Tuesday, June 8, 2010

Vocation: undecided; women and their choices

Here's an interesting third-hand quote I heard attributed to Luciano Pavarotti, or actually, his father. Along the lines of "most brilliant career advice, ever."

Young Luciano couldn't decide what to do for a career, and he had two distinct choices in mind: singing or teaching. His father told him, so the story goes: "You cannot sit in two chairs, or you will fall between them. Make one choice for your life, and devote your complete energy to it." Thus was born a great tenor. The moral of this story is be completely committed to a single path in life, never wavering from it, and you, too, will be famous and win many accolades.

My dad never gave me such sage advice, and so I suppose a metaphor for my life thus far would be that I've stumbled among countless chairs, weaving and bobbing like a drunken sailor, never settling on just one. But how could you choose unless you first found out more information about each choice? Tried it on for size? Gave it a few months, or years? I plead insufficient information to make a firm decision, even now. About anything. The jury's out. And, had I chosen just one chair, I yawn to think what the journey would have been like.

I also wonder if women are able to glide into one vocation so seamlessly. Women still keep the hearth, and raise the children ... not because they have to, but because those are also their vocations. A few of many that span a single lifetime. Women still tend to be the nurturers, and less interested in pursuing ambition and the prizes that attend it. I know I describe myself accurately.

Women still tend to be defined by their relationships with others, not because we are second-class citizens, but because our own value system defines relationships as paramount -- more important than a self-definition. This is a generalization, but my women friends who seem the most satisfied and complete are the ones who are not on a hard-line vocational track. It's still relatively rare to find a woman who is blazing a professional trail and seems completely at ease doing so. Instead, I have observed in my limited experience that such a woman seems quite isolated.

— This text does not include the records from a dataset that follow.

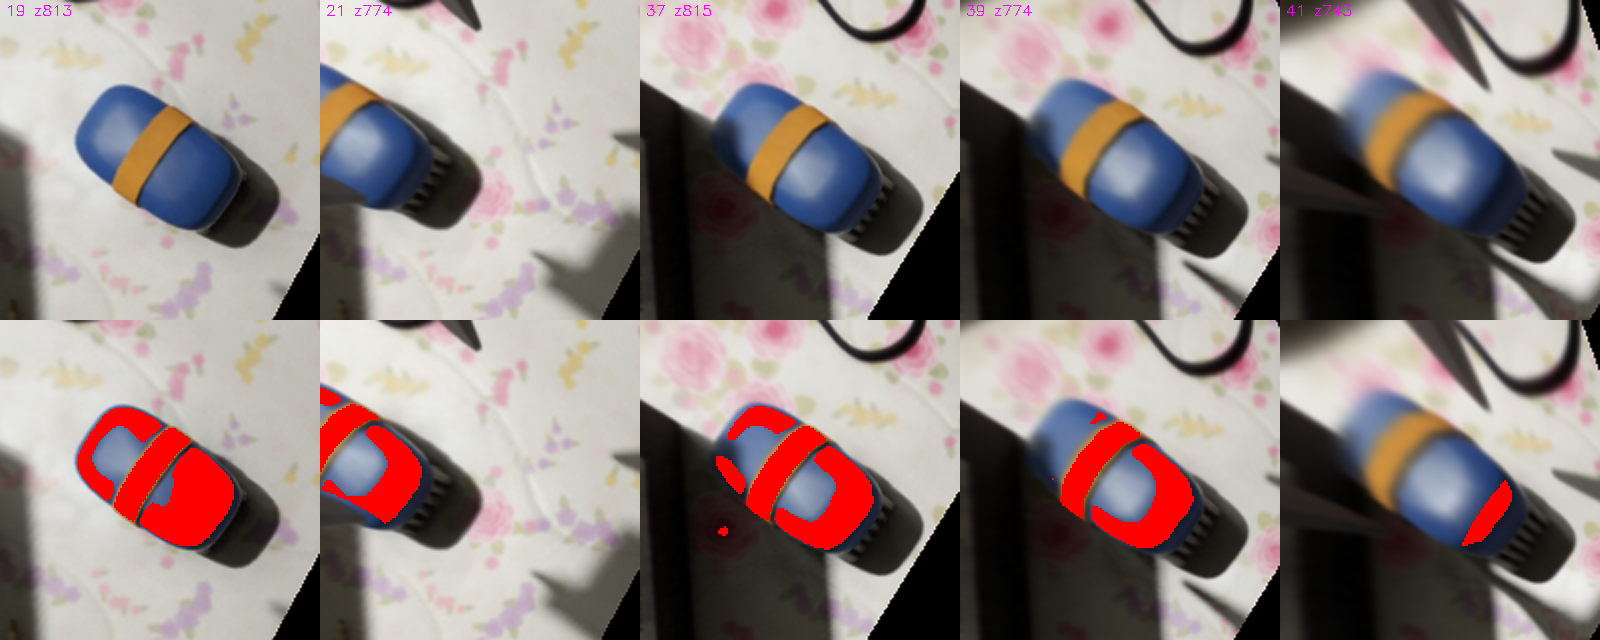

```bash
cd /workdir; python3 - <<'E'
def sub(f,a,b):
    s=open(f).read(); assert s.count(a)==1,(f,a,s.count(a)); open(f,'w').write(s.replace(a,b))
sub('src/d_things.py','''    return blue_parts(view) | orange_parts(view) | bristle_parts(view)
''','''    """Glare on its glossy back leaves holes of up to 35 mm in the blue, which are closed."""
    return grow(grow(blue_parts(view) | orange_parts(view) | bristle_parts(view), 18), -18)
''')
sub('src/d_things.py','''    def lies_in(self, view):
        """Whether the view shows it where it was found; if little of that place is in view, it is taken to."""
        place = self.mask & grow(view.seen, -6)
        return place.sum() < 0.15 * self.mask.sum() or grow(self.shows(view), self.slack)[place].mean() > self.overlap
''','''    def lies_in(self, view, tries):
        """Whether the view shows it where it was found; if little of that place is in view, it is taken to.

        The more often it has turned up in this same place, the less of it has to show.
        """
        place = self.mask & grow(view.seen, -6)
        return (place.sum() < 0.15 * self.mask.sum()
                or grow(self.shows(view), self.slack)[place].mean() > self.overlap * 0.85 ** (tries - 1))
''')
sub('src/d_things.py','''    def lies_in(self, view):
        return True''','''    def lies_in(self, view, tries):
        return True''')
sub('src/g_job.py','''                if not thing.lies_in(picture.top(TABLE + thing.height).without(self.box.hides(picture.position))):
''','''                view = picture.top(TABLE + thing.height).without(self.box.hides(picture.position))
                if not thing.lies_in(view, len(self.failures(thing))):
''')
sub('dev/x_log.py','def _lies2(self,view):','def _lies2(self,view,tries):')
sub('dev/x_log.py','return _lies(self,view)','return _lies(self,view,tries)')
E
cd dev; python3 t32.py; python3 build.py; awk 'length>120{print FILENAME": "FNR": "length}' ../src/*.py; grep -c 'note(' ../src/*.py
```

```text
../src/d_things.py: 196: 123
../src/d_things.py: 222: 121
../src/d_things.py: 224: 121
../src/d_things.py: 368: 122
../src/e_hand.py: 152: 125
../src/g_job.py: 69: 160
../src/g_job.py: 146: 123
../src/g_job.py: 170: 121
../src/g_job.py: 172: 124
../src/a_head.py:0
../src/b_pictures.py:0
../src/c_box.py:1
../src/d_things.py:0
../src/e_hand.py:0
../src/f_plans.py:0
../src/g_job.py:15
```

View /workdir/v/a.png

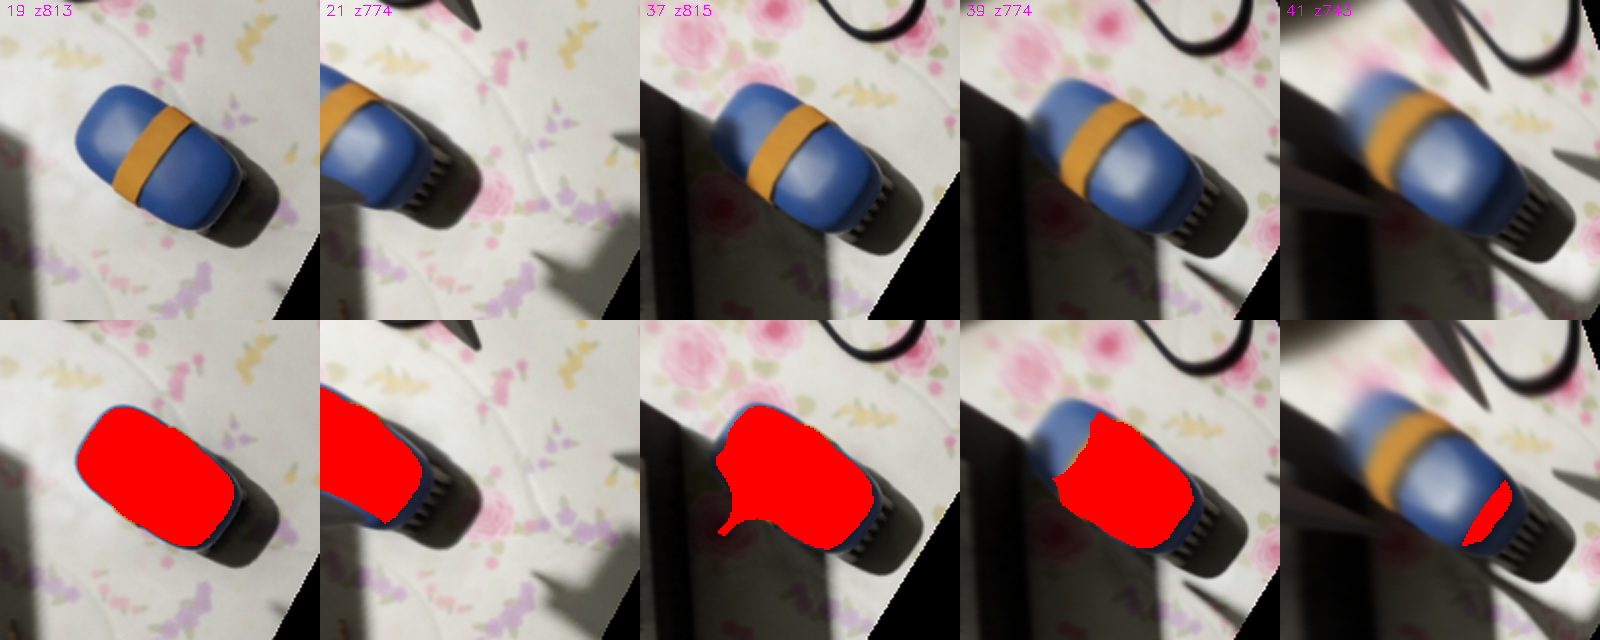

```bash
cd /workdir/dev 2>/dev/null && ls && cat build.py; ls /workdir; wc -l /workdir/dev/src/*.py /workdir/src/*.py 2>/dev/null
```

I am not trying to throw daggers at successful career women or discourage anyone, but to explain my own perceptions. I cheer the women who hold important, high-profile positions in businesses and the political realm. Women need to have a voice at the top ranks of every organization. If this were true, I think we would be much more hesitant to declare war or to wreak destruction on one another in other ways, as well. I think nations might find it more possible to work cooperatively, not combatively, using a more feminine leadership style. Perhaps.

If I had a choice, I would always prefer to be a woman than a man. We have emotional and lifestyle freedoms that continue to elude men. We (women) are the creators, we are Mother Earth, and we are also Mother Nature. Wily, unpredictable, bearers of supreme power over life and death. There's some potent stuff going on there. Who needs a stupid career, anyhow? I am WOMAN!